Su palpitar se aceleraba, el corazón estaba listo para huir y esconderse. Por momentos se volvió imposible diferenciar entre sus latidos y las explosiones. Las granadas aéreas caían, la ira llenaba nuestros oídos y la respiración tenía aroma a angustia. Cuando oí a los aviones irse, el terror quedó reposando dentro de nosotros.
El corazón de mi vieja se había detenido. Su rostro quedó reposando en mi pecho. El luto que me acompaña desde que nací se hizo más hondo. Después que se la llevaron puse su cuarto en orden. Estuve encerrado en el apartamento, sin ventanas y sin tiempo. Para ese momento creí que la guerra me había enseñado sobre la desesperanza, sin embargo nada me preparó para la verdadera tortura y pérdida de la razón.
La casa vacía se convirtió en un demonio íntimo, devorándome en cada situación doméstica; al poner la mesa para una persona, lavar el mismo vaso sin posibilidad de ensuciar otro, ver una perpetua cama tendida sin arrugas mañaneras y la comida que sobra, cayendo a la basura. No me quedaba más que subir a la terraza. Sentado, apretando las piernas contra el pecho, abrazándolas, con el mentón sobre mis rodillas observando a través de la ventana al girasol, tan amarillo como siempre.
Al ver a mi abuela en aquel apartamento, se abrumó mi alma. La detallé para estar seguro. Comencé a llorar, indudablemente era ella. Sus gestos antiguos, dándole una sonrisa a la mujer y luego abriendo los brazos, recibiendo al hombre con un cariño que estaba cargado con años de ausencia. Ella se acercó a la ventana, tenía ganas de gritarle pero mi voz no salía. Se asomó por el pequeño marco, dirigió su vista hacia mí, buscándome con sus ojos; no tuvo ninguna expresión.

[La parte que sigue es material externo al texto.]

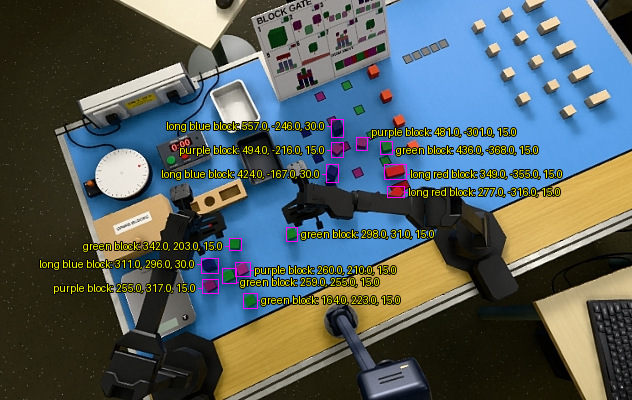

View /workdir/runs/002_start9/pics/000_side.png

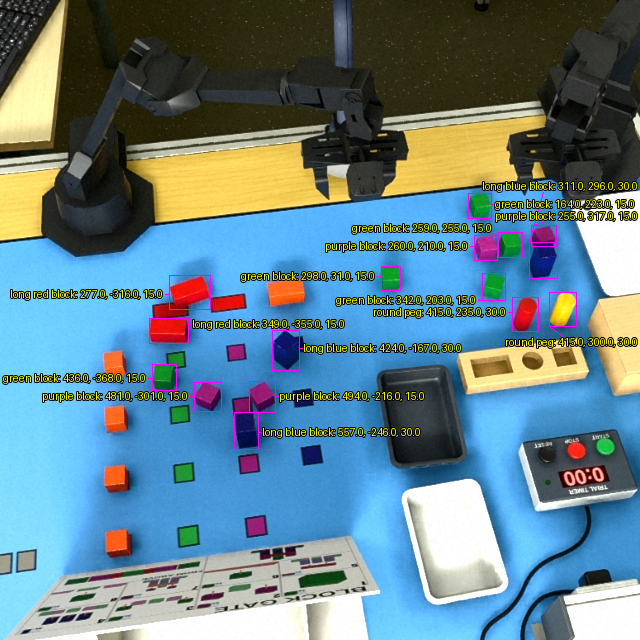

Desde aquel momento no salgo del edificio, casi ni abandono la terraza, como dije: solo bajo al apartamento por breves momentos; me lavo la cara y vuelvo a encontrarme, después subo a la azotea y, entre los sonidos de los aviones, miro a través de la ventana, y casi pudiera jurar que siento, de lejos, la esencia a girasol.